Over the last several years, bank investment portfolio management has become increasingly more important – and considerably more challenging. Given the current environment, investment portfolios as a percentage of total assets, have grown. Good credits/loans have been far more elusive – an effect with roots that reach back to the financial crisis. In addition, the need to manage a portfolio with broader ALM objectives in mind is always essential.
Adding to this, regulatory capital requirements and dramatically increased regulatory scrutiny have led to more conservatism in bank portfolios – including increased attention to enterprise risk management. The result is that the returns generated from bank investment portfolios are more material to banks' non-interest income, and banks need to get more out of the investments not in "safe" instruments, such as Treasuries.
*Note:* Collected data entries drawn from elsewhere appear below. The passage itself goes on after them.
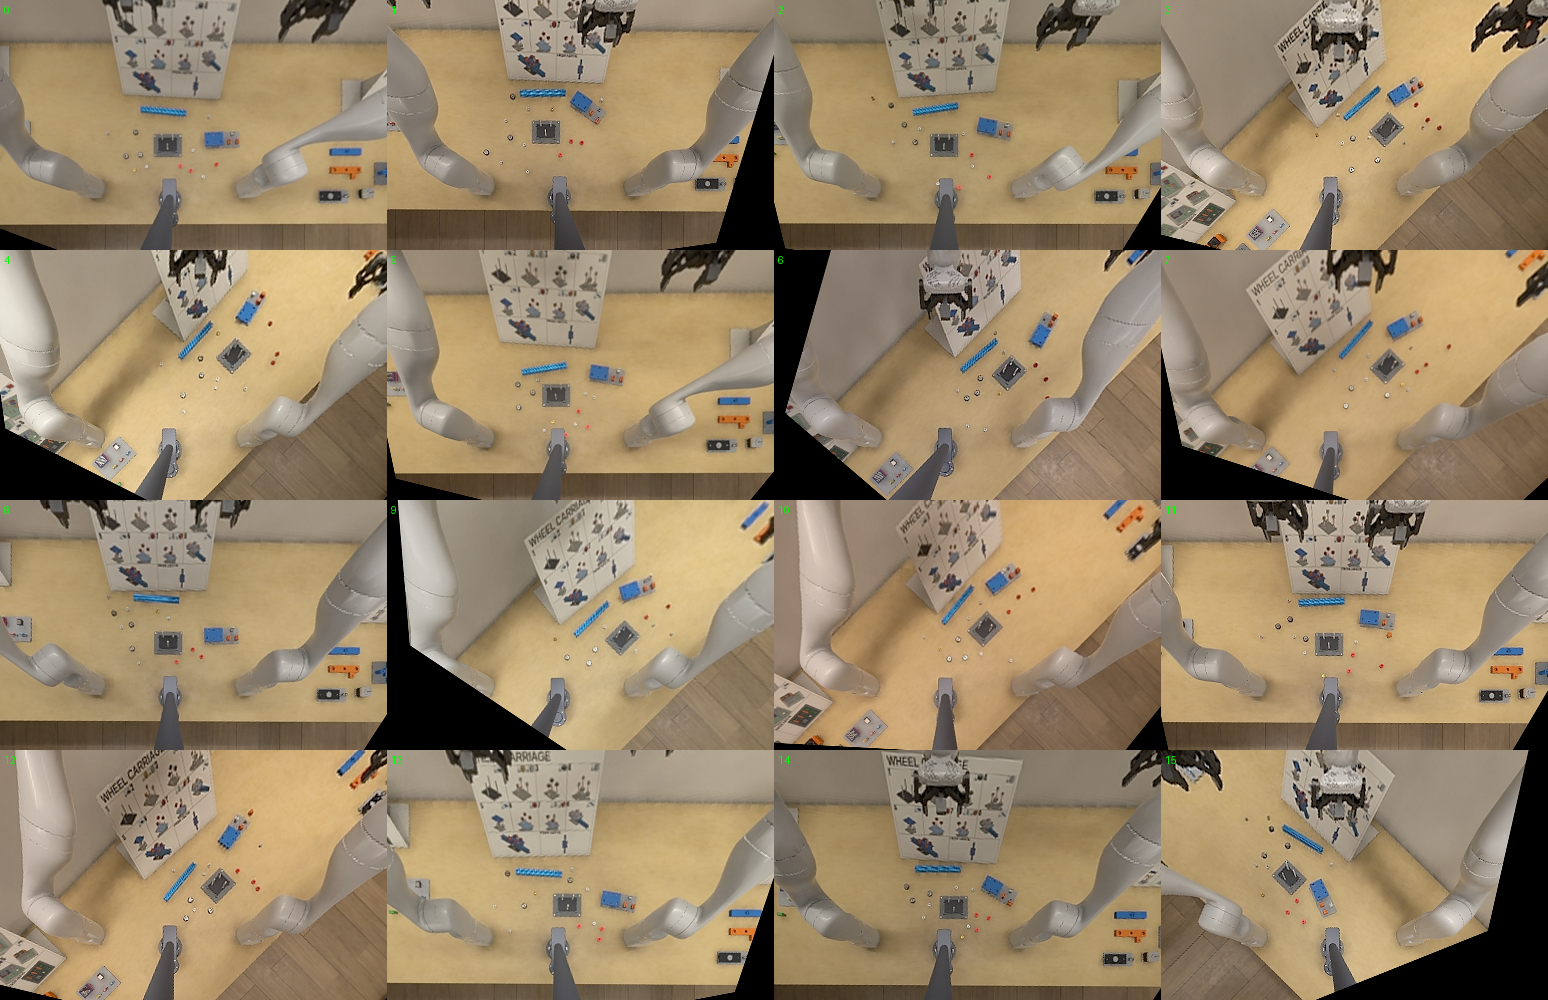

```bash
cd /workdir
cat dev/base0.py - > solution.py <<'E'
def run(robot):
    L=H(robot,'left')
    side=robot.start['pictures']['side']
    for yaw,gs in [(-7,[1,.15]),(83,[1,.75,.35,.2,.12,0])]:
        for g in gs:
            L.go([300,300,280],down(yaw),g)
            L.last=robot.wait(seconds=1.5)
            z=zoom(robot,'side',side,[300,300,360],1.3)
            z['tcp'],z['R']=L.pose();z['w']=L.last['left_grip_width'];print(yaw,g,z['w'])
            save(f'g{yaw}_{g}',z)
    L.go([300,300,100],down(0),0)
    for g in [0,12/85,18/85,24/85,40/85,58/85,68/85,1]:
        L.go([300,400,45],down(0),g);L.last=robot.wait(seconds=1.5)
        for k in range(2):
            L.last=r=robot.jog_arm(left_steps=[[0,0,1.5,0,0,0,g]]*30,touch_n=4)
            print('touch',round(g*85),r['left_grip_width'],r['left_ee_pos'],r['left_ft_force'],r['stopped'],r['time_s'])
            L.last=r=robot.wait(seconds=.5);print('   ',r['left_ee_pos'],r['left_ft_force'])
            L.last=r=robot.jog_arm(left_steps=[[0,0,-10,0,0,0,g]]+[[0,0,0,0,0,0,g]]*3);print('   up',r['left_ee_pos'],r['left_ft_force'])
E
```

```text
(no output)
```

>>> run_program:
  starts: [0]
Throw in the current low interest rate environment and a likely imminent rise in rates, and success becomes ever more difficult.
In addition to a quick overview of portfolio management, this program will provide an understanding and analysis of specific investment instruments and the current fixed income/debt capital markets, as well as recent developments in the industry, including regulatory changes. Last, but certainly not least, you will gain a wealth of ideas for optimizing your portfolio structure and returns (e.g., maximizing risk adjusted returns).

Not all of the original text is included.